When there is a hurricane in the Atlantic or the Pacific threatening to make landfall, real-time hurricane tracking can offer claims estimates to clients at the storm develops. For example, Hurricane Irma in 2017 was originally forecast to hit Miami as a category 4 to 5 storm and go along the US east coast, with industry loss estimates around $180 billion. It changed course, and the losses were ultimately a lot less.

Clark stresses that, while the course of events change, the models must still do better. “If your model is not accurate for real events in real time, why should insurers expect that the exceedance probability curves are accurate? It’s really important for the model to produce accurate loss estimates,” she said.

One of the main problems Clark sees in the industry is that models are not transparent enough. “They are used for PML estimations and capital requirements, and ratings agency look at them,” she said. “All models must be open, that is the vision of the future.”

Clark explained that each risk modelling company has its own definition of an ‘open model’, and more modelling companies will claim their model is open.

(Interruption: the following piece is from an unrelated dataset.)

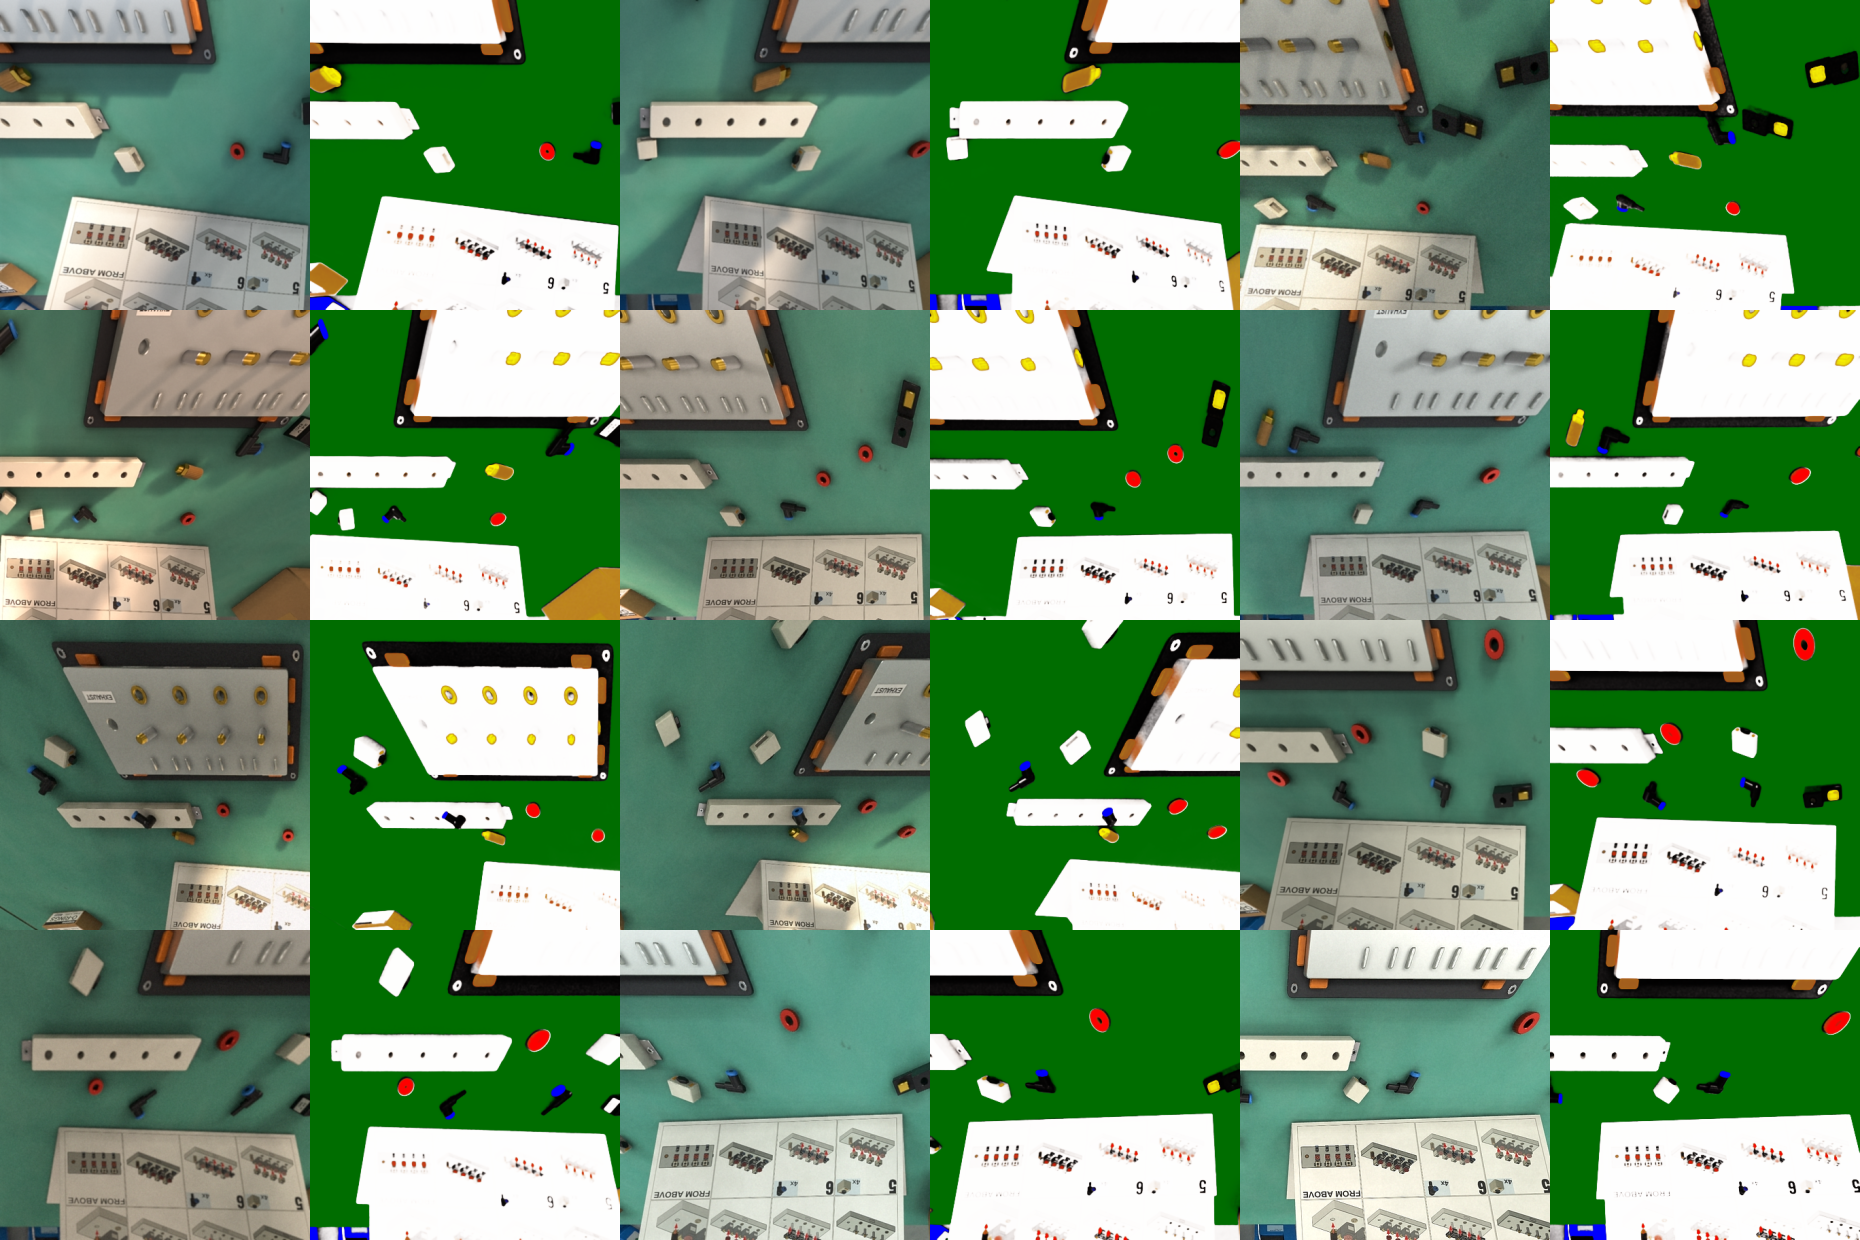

Generally speaking, open models refer to the open-source cat modelling platforms, such as Oasis.

The KCC definition of open means that all the components of the model can be visualised and seen by clients, meaning all the intensity footprints, damage functions, secondary uncertainty distributions and other important components are open to view.

Clark suggested that open models can be used by clients to compare claims estimates with the eventual claims experience—allowing them to assess the accuracy of different models and learn from the process.

For traders, Clark suggested that real-time catastrophe tracking—for severe convective storms, hurricanes or earthquakes—will provide better information for live cat transactions and insurance loss warranty (ILW) trading.

“At any point in time, people will want to buy and sell industry loss triggers—they are typically $10, $15 or $20 billion,” she said.

“If I have in my portfolio an ILW that’s going to trigger at $15 billion, I may make a trading decision if I think this loss amount is going to be under or over.”